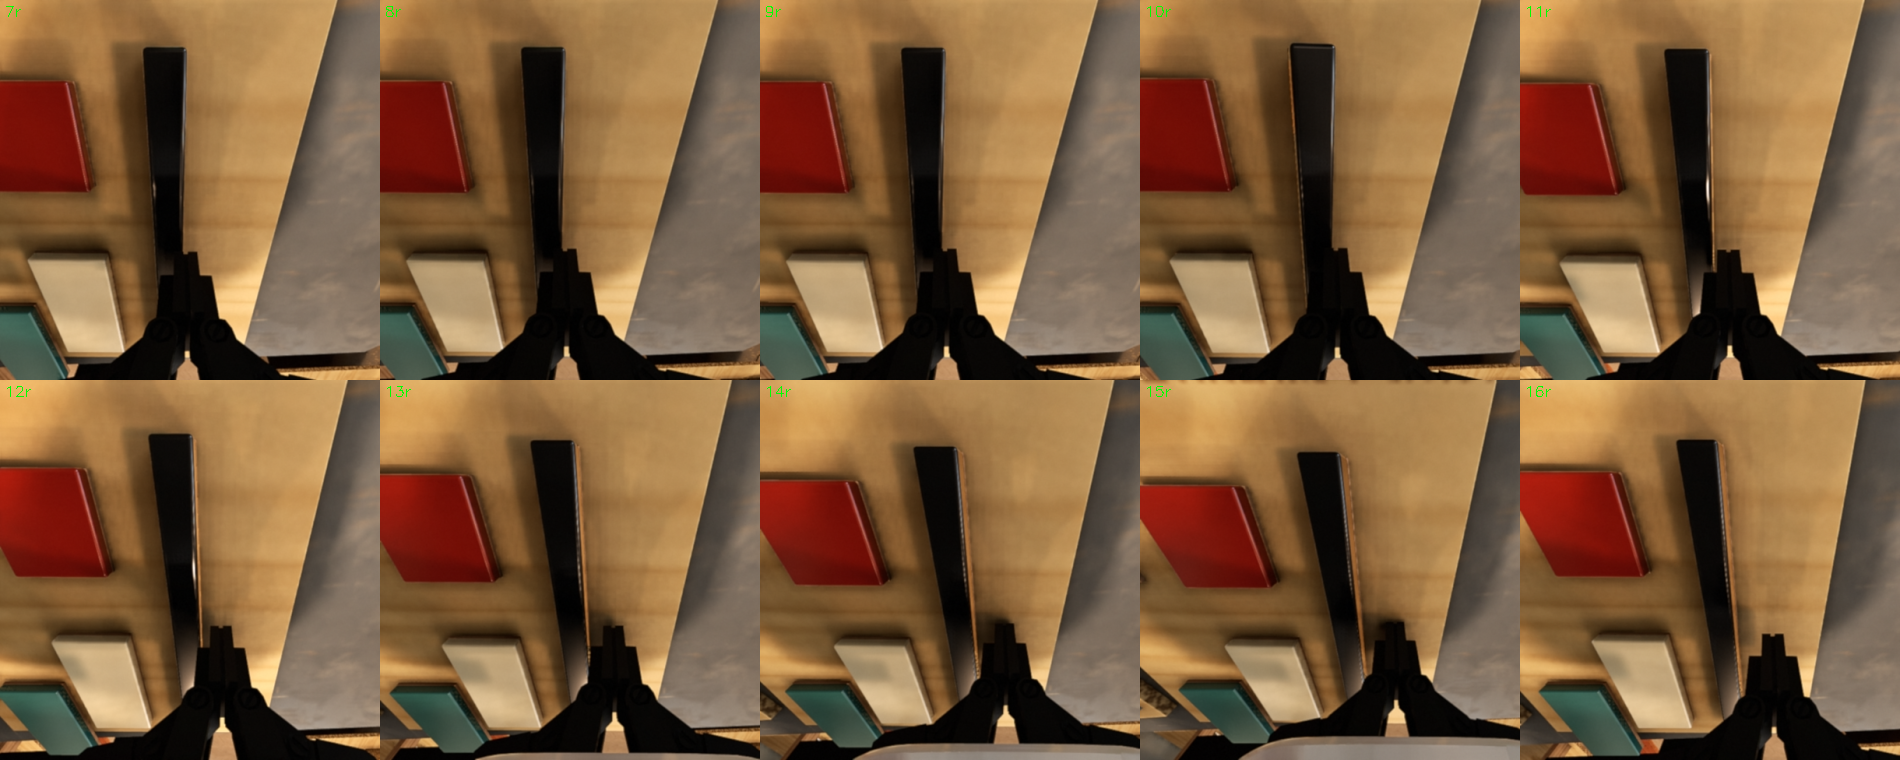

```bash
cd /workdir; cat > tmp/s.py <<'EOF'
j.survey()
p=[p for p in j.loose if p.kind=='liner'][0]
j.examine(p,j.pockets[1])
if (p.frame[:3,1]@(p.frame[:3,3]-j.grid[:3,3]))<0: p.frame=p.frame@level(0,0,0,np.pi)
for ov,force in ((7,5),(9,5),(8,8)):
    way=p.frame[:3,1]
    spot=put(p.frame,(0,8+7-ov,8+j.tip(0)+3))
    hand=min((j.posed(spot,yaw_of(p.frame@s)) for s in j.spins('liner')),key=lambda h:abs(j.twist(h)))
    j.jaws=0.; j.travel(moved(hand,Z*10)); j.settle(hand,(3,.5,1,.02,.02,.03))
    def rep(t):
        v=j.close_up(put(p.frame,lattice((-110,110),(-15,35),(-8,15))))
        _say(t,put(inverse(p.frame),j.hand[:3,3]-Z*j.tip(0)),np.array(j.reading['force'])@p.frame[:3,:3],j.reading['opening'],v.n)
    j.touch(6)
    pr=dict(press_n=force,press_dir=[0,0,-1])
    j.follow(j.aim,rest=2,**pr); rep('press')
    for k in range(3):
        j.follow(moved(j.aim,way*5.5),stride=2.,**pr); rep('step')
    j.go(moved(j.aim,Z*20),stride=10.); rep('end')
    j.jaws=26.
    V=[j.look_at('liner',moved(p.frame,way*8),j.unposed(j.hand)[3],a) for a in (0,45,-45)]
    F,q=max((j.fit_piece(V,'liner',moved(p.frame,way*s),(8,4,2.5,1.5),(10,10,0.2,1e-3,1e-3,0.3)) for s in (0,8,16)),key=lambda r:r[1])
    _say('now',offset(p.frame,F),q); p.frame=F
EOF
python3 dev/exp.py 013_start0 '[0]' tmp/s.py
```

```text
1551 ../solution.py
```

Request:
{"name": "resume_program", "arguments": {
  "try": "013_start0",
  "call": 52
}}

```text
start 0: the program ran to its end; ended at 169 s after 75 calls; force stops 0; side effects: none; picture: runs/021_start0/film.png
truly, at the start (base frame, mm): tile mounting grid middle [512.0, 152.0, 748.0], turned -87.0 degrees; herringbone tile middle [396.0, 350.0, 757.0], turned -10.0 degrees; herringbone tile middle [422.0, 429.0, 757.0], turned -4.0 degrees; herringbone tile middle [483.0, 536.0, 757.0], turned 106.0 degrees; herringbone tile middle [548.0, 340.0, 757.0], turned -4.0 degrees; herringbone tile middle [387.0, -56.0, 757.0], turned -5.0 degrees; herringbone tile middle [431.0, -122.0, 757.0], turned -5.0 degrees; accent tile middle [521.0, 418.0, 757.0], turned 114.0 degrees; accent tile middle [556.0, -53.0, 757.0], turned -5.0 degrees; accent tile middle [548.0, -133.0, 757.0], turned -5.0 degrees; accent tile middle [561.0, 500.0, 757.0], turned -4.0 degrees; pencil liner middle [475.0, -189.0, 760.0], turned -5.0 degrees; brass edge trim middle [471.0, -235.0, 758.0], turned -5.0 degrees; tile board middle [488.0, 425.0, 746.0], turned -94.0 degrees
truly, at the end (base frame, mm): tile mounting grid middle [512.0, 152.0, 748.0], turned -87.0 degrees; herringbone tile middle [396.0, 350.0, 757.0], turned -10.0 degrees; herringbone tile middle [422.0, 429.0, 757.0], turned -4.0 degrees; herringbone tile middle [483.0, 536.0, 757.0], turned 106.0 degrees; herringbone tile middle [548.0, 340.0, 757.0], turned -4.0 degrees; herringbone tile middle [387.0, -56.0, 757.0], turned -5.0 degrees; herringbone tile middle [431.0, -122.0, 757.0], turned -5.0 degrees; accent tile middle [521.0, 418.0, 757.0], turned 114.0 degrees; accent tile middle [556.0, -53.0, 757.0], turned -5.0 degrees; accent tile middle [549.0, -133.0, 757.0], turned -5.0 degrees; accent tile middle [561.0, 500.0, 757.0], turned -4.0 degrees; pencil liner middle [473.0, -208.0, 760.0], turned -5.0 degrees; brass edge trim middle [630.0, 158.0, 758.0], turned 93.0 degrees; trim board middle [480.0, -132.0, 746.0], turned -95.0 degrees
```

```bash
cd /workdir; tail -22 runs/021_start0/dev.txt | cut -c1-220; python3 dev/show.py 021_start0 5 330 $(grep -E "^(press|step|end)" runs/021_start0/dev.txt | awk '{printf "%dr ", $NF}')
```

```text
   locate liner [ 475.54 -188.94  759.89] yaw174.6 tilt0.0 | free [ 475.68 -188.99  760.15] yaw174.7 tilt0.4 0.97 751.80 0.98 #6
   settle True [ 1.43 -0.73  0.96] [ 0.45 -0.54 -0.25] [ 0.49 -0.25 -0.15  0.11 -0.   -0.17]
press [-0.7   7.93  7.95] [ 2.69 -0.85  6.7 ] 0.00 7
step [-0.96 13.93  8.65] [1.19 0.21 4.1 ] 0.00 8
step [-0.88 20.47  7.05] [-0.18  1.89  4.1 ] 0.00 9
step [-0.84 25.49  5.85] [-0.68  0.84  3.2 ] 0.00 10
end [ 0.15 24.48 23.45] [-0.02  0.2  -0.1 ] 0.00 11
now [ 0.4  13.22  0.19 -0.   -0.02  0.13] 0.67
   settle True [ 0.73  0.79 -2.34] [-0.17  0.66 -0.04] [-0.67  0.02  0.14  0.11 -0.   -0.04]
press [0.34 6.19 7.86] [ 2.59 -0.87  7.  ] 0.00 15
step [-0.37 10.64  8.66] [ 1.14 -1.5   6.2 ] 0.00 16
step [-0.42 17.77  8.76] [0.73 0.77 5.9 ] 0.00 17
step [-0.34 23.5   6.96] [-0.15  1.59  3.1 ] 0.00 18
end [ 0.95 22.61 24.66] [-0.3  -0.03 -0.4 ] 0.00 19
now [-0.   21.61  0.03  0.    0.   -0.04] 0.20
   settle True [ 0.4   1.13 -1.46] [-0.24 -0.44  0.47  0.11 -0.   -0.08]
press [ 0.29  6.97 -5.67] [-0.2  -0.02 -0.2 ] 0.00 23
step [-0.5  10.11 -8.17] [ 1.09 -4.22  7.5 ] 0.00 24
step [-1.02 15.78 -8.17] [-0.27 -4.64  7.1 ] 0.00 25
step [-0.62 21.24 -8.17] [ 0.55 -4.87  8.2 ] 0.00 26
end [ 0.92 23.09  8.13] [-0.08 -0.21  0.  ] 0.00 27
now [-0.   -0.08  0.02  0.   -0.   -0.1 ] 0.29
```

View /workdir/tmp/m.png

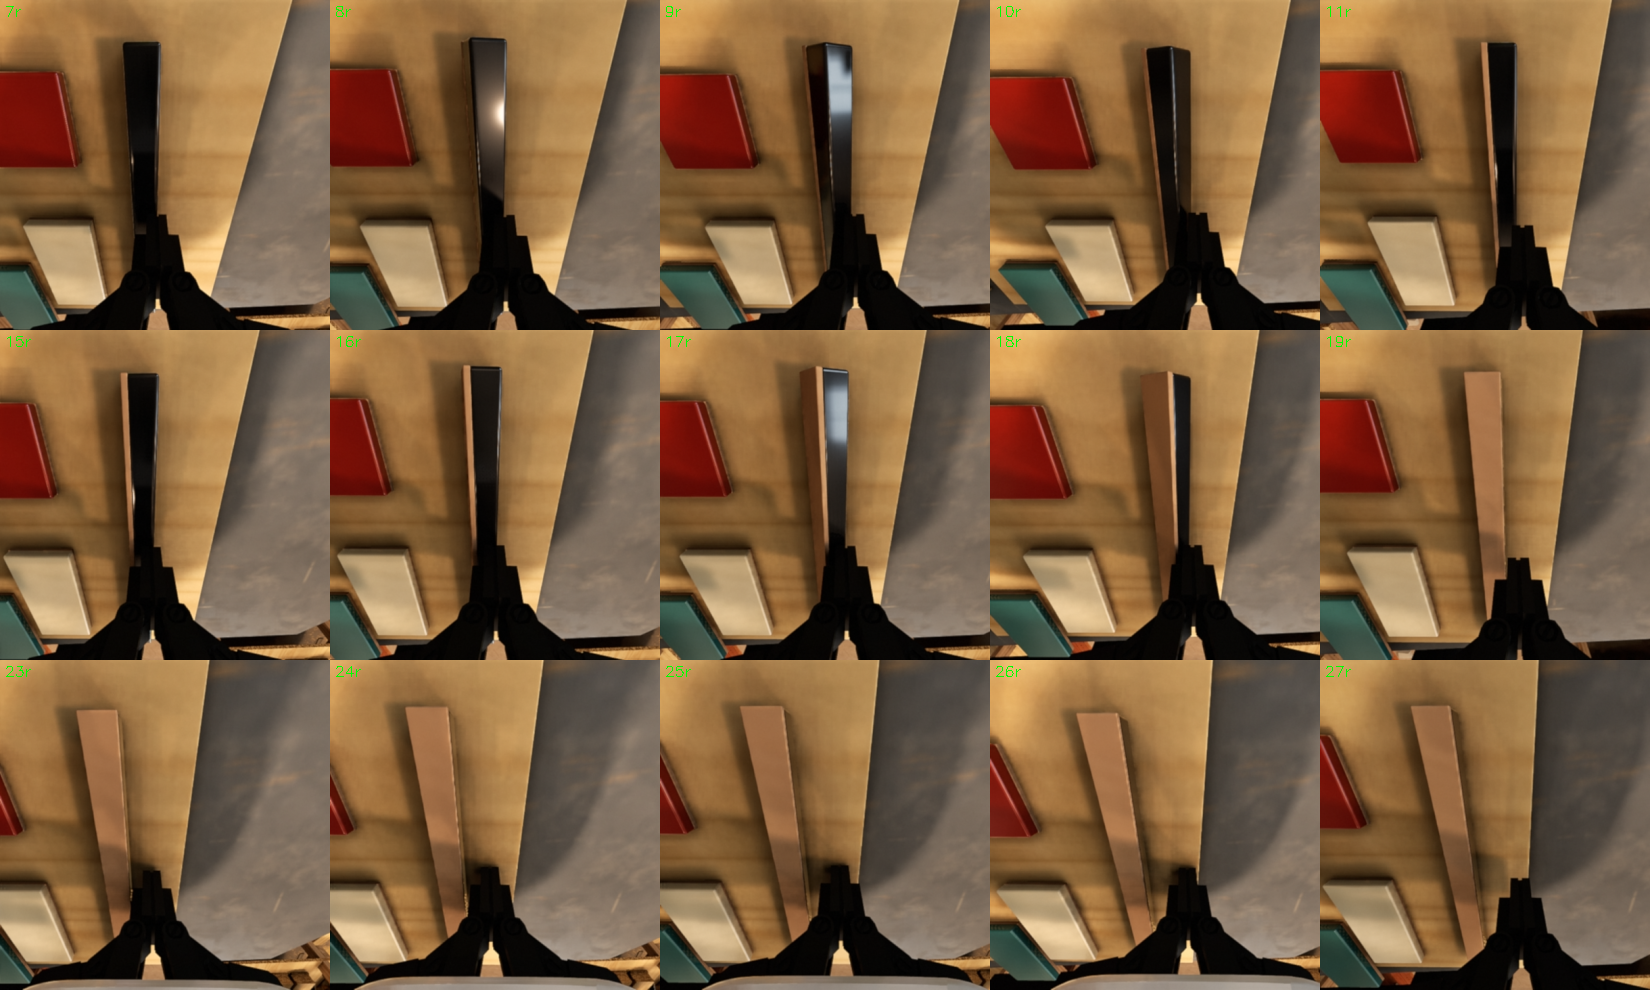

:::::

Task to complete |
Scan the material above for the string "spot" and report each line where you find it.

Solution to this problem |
    spot=put(p.frame,(0,8+7-ov,8+j.tip(0)+3))
    hand=min((j.posed(spot,yaw_of(p.frame@s)) for s in j.spins('liner')),key=lambda h:abs(j.twist(h)))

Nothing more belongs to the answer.